Among LMICs, Indonesia faces one of the greatest challenges in managing its burden of diabetes.7 25 Indonesia is the fourth-largest country in the world by population and is experiencing rapid population ageing, with the population aged 60 and over projected to grow from 10.7% of the population in 2020 to 19.9% by 2045.26 Indonesia is among the top ten countries with the largest number of people living with diabetes. The prevalence of diabetes in adults aged 20–79 was 10.7% in 2019 and is expected to reach 16.6% by 2045.25 The country was estimated to have the world’s third-highest burden of undiagnosed diabetes in adults aged 20–70 years, with estimated 73.7% (14.3 million) of person with diabetes lacking a formal diagnosis in 2021.25 This rise in diabetes prevalence is a major contributor to mortality in Indonesia and was the fourth-leading cause of years of life lost in 2019.27 Recent evidence suggests that the healthcare system is struggling to manage a growing burden of non-communicable diseases; less than a quarter of individuals with diabetes were receiving treatment, and healthcare provider knowledge about diabetes and diabetes management was generally poor.7 28 Concurrently, the country is among the top 10 countries with the most rapid rise of overweight/obesity, which also contributes to increasing the population at risk of developing diabetes.29 This rapid rise in obesity affects population groups differently, and previous research has found disparities in BMI trajectory over the life span by sex and socioeconomic status (SES), meaning that there are likely to be substantial inequalities in the risk of diabetes across social groups.30
In this study, we evaluate the relationship between long-term BMI change and diabetes diagnosis among adults in Indonesia, and explore sociodemographic differences in this relationship.

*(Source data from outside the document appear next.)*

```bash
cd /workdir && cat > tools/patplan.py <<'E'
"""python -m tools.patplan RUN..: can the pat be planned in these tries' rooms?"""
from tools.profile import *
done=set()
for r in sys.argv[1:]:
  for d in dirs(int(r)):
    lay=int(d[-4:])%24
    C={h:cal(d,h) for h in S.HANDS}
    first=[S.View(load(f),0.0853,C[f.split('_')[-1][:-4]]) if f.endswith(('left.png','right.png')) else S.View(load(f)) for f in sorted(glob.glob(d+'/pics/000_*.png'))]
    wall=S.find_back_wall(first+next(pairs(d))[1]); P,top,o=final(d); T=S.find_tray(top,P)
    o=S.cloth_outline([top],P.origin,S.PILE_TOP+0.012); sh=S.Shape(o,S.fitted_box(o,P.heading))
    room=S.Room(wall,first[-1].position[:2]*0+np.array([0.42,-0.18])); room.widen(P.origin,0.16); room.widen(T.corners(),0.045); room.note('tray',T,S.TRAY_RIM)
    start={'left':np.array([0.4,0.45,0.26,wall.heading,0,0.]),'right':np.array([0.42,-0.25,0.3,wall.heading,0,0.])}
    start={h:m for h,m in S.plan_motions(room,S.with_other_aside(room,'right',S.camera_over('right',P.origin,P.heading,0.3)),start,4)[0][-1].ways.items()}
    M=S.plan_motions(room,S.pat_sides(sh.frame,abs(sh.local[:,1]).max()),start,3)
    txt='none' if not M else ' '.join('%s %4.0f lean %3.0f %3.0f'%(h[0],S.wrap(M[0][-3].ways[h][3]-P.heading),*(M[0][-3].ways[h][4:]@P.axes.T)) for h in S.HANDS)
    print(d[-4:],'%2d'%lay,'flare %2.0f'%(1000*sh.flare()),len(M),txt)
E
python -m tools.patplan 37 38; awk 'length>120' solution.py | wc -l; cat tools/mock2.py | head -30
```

To do so, we take advantage of data from five waves (1993–2014) of the Indonesian Family Life Survey (IFLS) that measures individual’s weight and height and conducted a blood test for diabetes diagnoses. Using two stages of analysis comprising growth curve modelling and logistic regression, we examine how the pace of BMI change over age relates to a biomarker-assessed diabetes diagnosis based on glycosylated haemoglobin (HbA1c) values from a dried blood test. Our analyses explore two primary questions. First, how do the initial level and slope of an individual’s BMI trajectory impact their probability of having diabetes? And second, how do these relationships vary by sex and other sociodemographic characteristics? Combined, these analyses represent the first exploration of the impacts of long-term BMI change on diabetes in Indonesia, and provide unique insight into the role of sex-related and age-related changes in BMI on diabetes risk in a rapidly changing population.